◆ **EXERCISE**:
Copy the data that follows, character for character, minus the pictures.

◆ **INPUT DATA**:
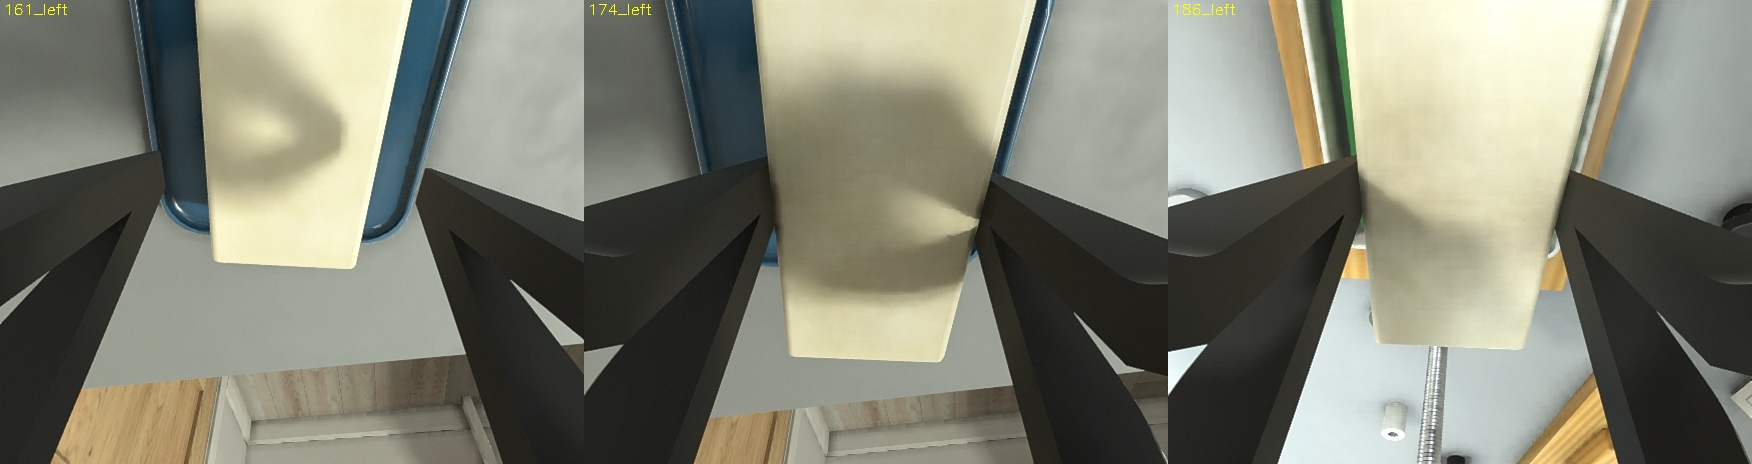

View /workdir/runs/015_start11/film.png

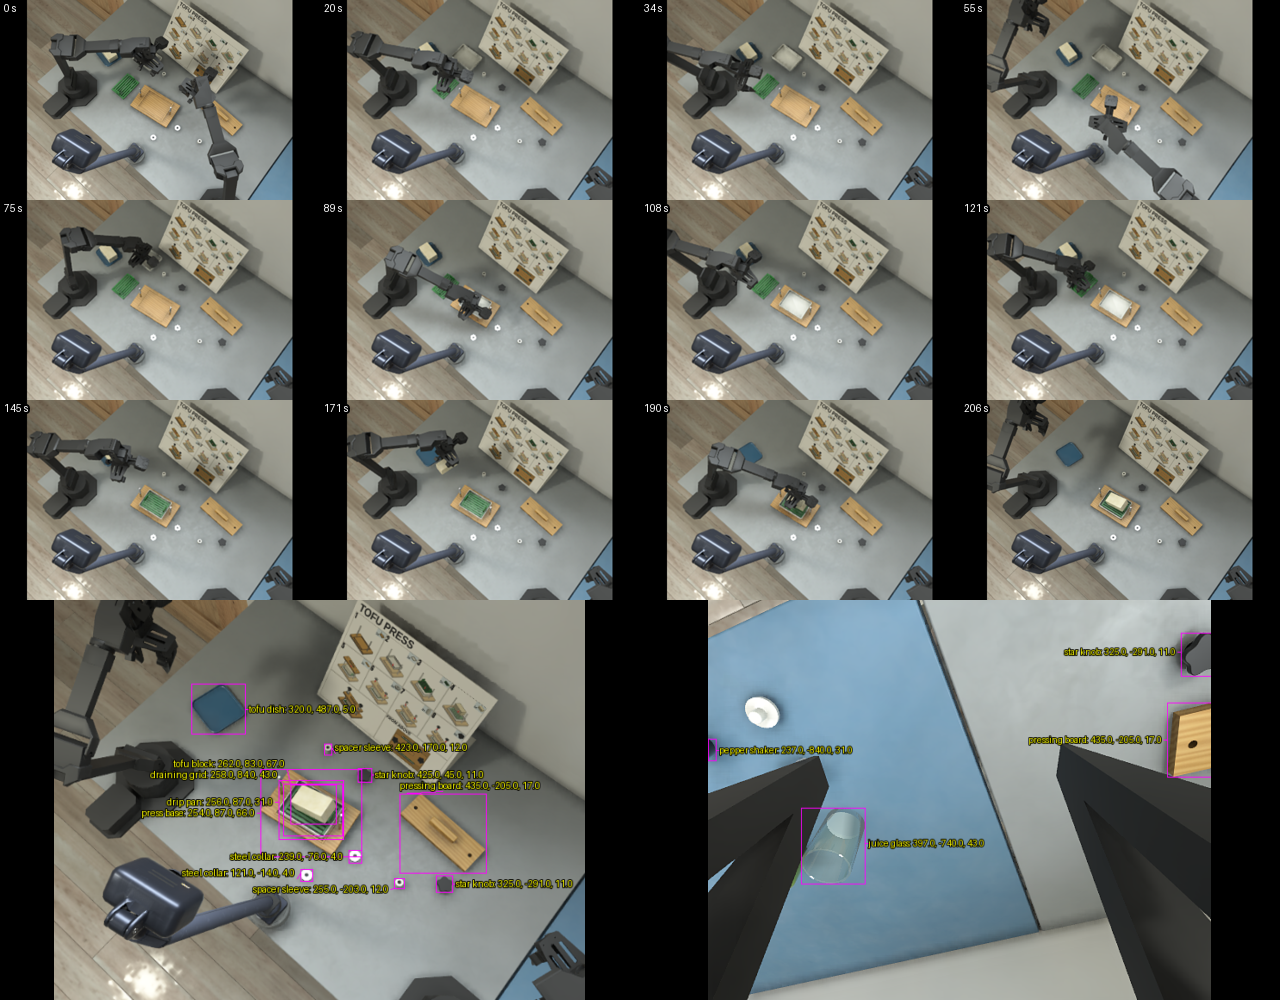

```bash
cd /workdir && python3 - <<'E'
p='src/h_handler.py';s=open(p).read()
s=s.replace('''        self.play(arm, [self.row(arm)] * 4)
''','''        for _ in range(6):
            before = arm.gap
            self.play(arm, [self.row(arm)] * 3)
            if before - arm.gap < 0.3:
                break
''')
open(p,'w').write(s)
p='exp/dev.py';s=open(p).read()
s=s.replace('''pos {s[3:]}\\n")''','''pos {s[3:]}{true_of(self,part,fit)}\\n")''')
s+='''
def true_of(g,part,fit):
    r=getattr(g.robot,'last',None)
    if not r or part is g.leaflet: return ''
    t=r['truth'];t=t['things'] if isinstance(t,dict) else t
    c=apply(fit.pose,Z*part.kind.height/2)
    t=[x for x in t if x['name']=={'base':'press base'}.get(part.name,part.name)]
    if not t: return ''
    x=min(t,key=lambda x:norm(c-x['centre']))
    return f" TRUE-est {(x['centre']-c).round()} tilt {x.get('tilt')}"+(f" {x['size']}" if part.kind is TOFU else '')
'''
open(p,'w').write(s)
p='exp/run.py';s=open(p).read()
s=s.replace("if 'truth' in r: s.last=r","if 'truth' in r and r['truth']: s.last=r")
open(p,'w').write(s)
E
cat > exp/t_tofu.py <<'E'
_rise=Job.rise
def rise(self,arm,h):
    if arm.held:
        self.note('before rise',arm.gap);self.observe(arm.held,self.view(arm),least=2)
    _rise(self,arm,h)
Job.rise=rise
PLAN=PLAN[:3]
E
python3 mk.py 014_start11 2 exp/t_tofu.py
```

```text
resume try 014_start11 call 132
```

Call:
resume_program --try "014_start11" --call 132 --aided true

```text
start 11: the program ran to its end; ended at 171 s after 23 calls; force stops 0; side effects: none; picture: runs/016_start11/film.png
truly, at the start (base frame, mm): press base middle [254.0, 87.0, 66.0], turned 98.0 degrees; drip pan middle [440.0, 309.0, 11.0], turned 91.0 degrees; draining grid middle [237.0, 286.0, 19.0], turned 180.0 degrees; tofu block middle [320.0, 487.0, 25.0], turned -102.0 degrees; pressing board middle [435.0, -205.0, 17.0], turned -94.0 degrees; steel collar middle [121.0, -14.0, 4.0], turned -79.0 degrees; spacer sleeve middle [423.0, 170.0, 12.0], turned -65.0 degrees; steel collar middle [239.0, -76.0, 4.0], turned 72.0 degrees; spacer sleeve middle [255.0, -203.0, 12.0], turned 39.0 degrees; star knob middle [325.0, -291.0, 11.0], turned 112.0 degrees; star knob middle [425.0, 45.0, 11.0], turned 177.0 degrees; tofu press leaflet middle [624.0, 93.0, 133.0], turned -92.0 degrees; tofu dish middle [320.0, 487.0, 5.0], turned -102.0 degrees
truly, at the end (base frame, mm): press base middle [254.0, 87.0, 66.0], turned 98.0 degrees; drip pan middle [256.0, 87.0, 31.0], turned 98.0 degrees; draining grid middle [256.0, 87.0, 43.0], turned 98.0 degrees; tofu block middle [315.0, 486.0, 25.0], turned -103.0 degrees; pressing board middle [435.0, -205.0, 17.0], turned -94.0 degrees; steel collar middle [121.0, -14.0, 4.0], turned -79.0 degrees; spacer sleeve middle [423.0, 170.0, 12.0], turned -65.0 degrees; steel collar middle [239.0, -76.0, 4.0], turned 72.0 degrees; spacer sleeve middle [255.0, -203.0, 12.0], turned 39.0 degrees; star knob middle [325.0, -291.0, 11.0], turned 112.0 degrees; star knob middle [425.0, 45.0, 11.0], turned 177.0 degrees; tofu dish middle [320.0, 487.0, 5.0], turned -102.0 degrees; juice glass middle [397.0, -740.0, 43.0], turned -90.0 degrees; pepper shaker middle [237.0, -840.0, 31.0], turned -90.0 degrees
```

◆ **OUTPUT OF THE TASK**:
View /workdir/runs/015_start11/film.png


```bash
cd /workdir && python3 - <<'E'
p='src/h_handler.py';s=open(p).read()
s=s.replace('''        self.play(arm, [self.row(arm)] * 4)
''','''        for _ in range(6):
            before = arm.gap
            self.play(arm, [self.row(arm)] * 3)
            if before - arm.gap < 0.3:
                break
''')
open(p,'w').write(s)
p='exp/dev.py';s=open(p).read()
s=s.replace('''pos {s[3:]}\\n")''','''pos {s[3:]}{true_of(self,part,fit)}\\n")''')
s+='''
def true_of(g,part,fit):
    r=getattr(g.robot,'last',None)
    if not r or part is g.leaflet: return ''
    t=r['truth'];t=t['things'] if isinstance(t,dict) else t
    c=apply(fit.pose,Z*part.kind.height/2)
    t=[x for x in t if x['name']=={'base':'press base'}.get(part.name,part.name)]
    if not t: return ''
    x=min(t,key=lambda x:norm(c-x['centre']))
    return f" TRUE-est {(x['centre']-c).round()} tilt {x.get('tilt')}"+(f" {x['size']}" if part.kind is TOFU else '')
'''
open(p,'w').write(s)
p='exp/run.py';s=open(p).read()
s=s.replace("if 'truth' in r: s.last=r","if 'truth' in r and r['truth']: s.last=r")
open(p,'w').write(s)
E
cat > exp/t_tofu.py <<'E'
_rise=Job.rise
def rise(self,arm,h):
    if arm.held:
        self.note('before rise',arm.gap);self.observe(arm.held,self.view(arm),least=2)
    _rise(self,arm,h)
Job.rise=rise
PLAN=PLAN[:3]
E
python3 mk.py 014_start11 2 exp/t_tofu.py
```

```text
resume try 014_start11 call 132
```

Call:
resume_program --try "014_start11" --call 132 --aided true

```text
start 11: the program ran to its end; ended at 171 s after 23 calls; force stops 0; side effects: none; picture: runs/016_start11/film.png
truly, at the start (base frame, mm): press base middle [254.0, 87.0, 66.0], turned 98.0 degrees; drip pan middle [440.0, 309.0, 11.0], turned 91.0 degrees; draining grid middle [237.0, 286.0, 19.0], turned 180.0 degrees; tofu block middle [320.0, 487.0, 25.0], turned -102.0 degrees; pressing board middle [435.0, -205.0, 17.0], turned -94.0 degrees; steel collar middle [121.0, -14.0, 4.0], turned -79.0 degrees; spacer sleeve middle [423.0, 170.0, 12.0], turned -65.0 degrees; steel collar middle [239.0, -76.0, 4.0], turned 72.0 degrees; spacer sleeve middle [255.0, -203.0, 12.0], turned 39.0 degrees; star knob middle [325.0, -291.0, 11.0], turned 112.0 degrees; star knob middle [425.0, 45.0, 11.0], turned 177.0 degrees; tofu press leaflet middle [624.0, 93.0, 133.0], turned -92.0 degrees; tofu dish middle [320.0, 487.0, 5.0], turned -102.0 degrees
truly, at the end (base frame, mm): press base middle [254.0, 87.0, 66.0], turned 98.0 degrees; drip pan middle [256.0, 87.0, 31.0], turned 98.0 degrees; draining grid middle [256.0, 87.0, 43.0], turned 98.0 degrees; tofu block middle [315.0, 486.0, 25.0], turned -103.0 degrees; pressing board middle [435.0, -205.0, 17.0], turned -94.0 degrees; steel collar middle [121.0, -14.0, 4.0], turned -79.0 degrees; spacer sleeve middle [423.0, 170.0, 12.0], turned -65.0 degrees; steel collar middle [239.0, -76.0, 4.0], turned 72.0 degrees; spacer sleeve middle [255.0, -203.0, 12.0], turned 39.0 degrees; star knob middle [325.0, -291.0, 11.0], turned 112.0 degrees; star knob middle [425.0, 45.0, 11.0], turned 177.0 degrees; tofu dish middle [320.0, 487.0, 5.0], turned -102.0 degrees; juice glass middle [397.0, -740.0, 43.0], turned -90.0 degrees; pepper shaker middle [237.0, -840.0, 31.0], turned -90.0 degrees
```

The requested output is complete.